I've been reading through the ns2 code more thoroughly and had some thoughts
for improvement.  As we have no users yet, and the code is unreleased, we
can still make changes now.

== unused argument in ns2_recv_vc

int ns2_recv_vc(struct gprs_ns2_inst *nsi,
                struct gprs_ns2_vc *nsvc,
                struct msgb *msg)

The 'nsi' is not used and should be redundant, as the nsvc has a back-pointer anyway, right?


== consider using an osmo_ prefix to all symbols / types

The fact that the old code doesn't have that is a tribute to its age, and not
something we need to keep.  The current code has quite a bit of 'gprs_ns2' prefixing for
types, but not for the symbols/functions.  At least that inconsistency should be resolved,
so all have the same prefix, even if it is without osmo.

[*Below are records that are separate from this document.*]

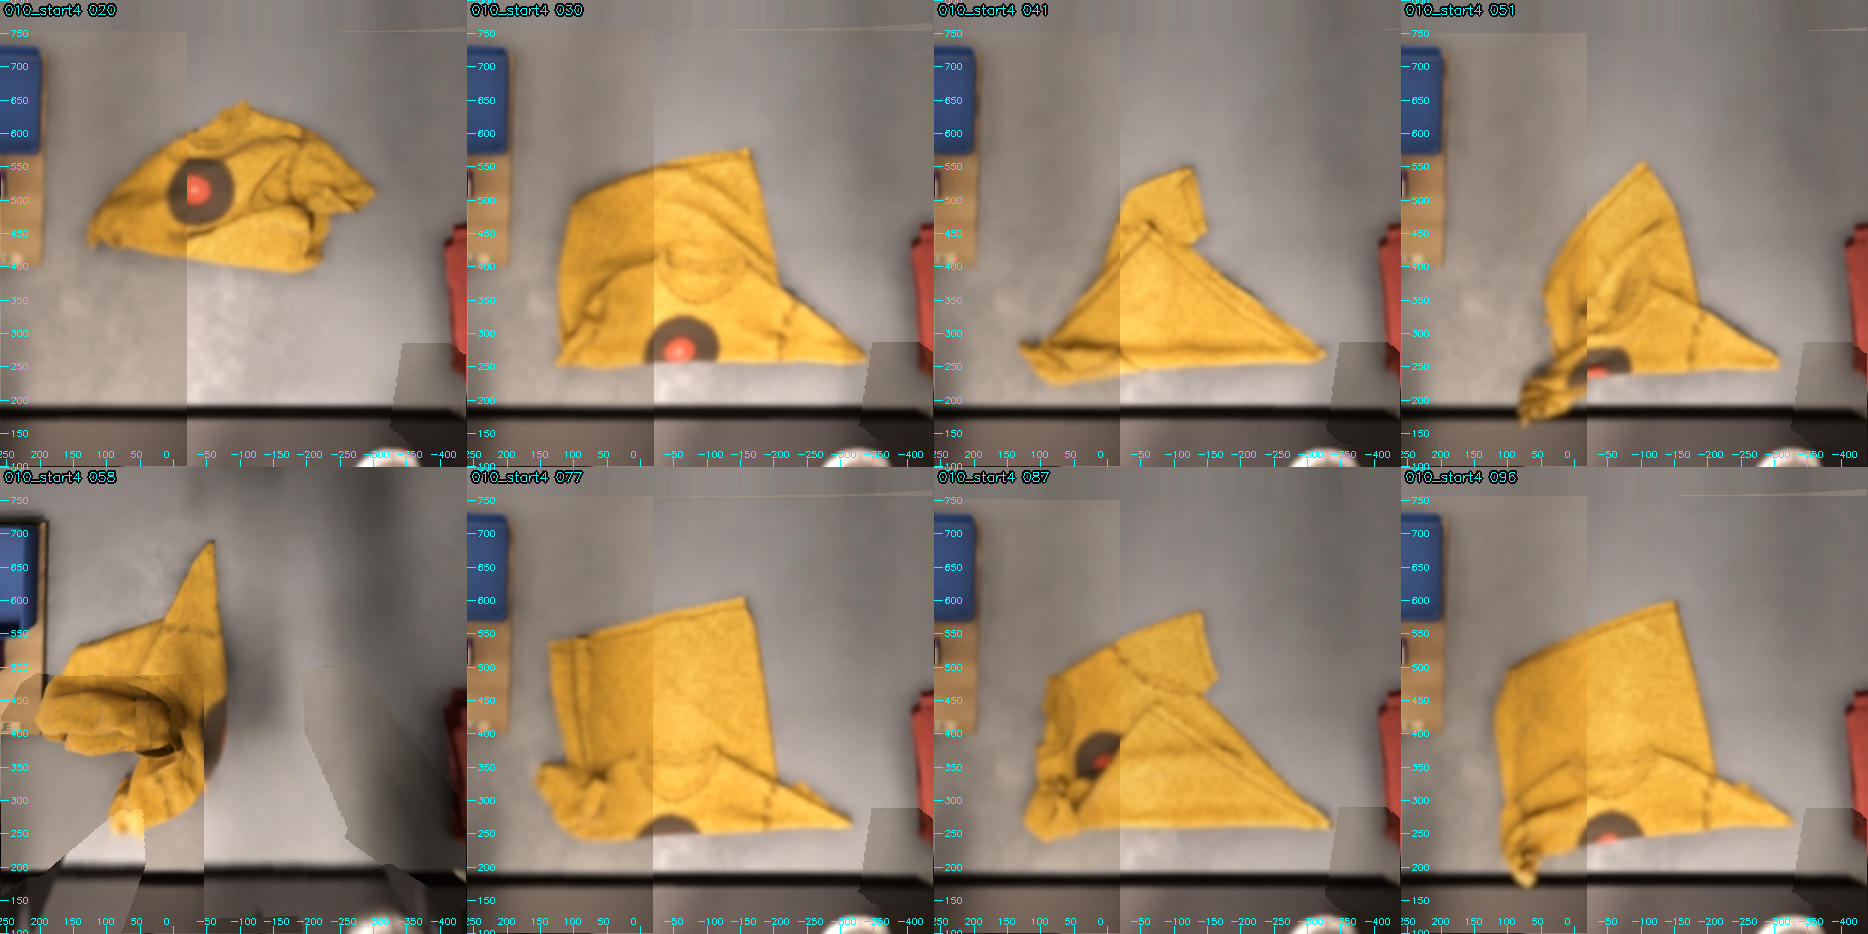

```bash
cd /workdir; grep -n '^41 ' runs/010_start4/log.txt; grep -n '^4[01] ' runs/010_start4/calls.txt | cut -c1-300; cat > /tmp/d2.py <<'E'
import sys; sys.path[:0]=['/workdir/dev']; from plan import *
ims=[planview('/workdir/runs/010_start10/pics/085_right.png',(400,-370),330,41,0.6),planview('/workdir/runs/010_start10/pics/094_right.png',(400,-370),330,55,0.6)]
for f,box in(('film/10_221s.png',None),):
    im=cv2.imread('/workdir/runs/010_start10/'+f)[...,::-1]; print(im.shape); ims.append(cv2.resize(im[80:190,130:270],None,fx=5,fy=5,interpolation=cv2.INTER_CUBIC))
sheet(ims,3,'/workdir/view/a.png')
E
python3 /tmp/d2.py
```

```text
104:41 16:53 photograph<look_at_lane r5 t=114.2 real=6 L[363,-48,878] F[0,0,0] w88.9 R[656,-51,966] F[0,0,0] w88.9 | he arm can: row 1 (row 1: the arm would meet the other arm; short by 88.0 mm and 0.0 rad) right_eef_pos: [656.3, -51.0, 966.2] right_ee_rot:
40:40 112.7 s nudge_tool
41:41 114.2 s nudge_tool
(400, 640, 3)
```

== const-ify input arguments

If arguments pointing to data are used read-only, let's express that by
the const qualifier.  The easy ones are the likes of
"gprs_ns2_is_frgre_bind(struct gprs_ns2_vc_bind *bind)",
but there are definitely many more.


== use of msgb->dst

In several other osmocom implementations we use msgb->dst to point to the
underlying element receiving or transmitting a message.  So I could imagine
ns2_recv_vc() not only without the 'nsi' argument, but also without the
'nsvc' argument, if we introduce the convention that msgb->dst would always
point to the ns-vc.

Not sure here, it has pros and cons.  Just brainstorming.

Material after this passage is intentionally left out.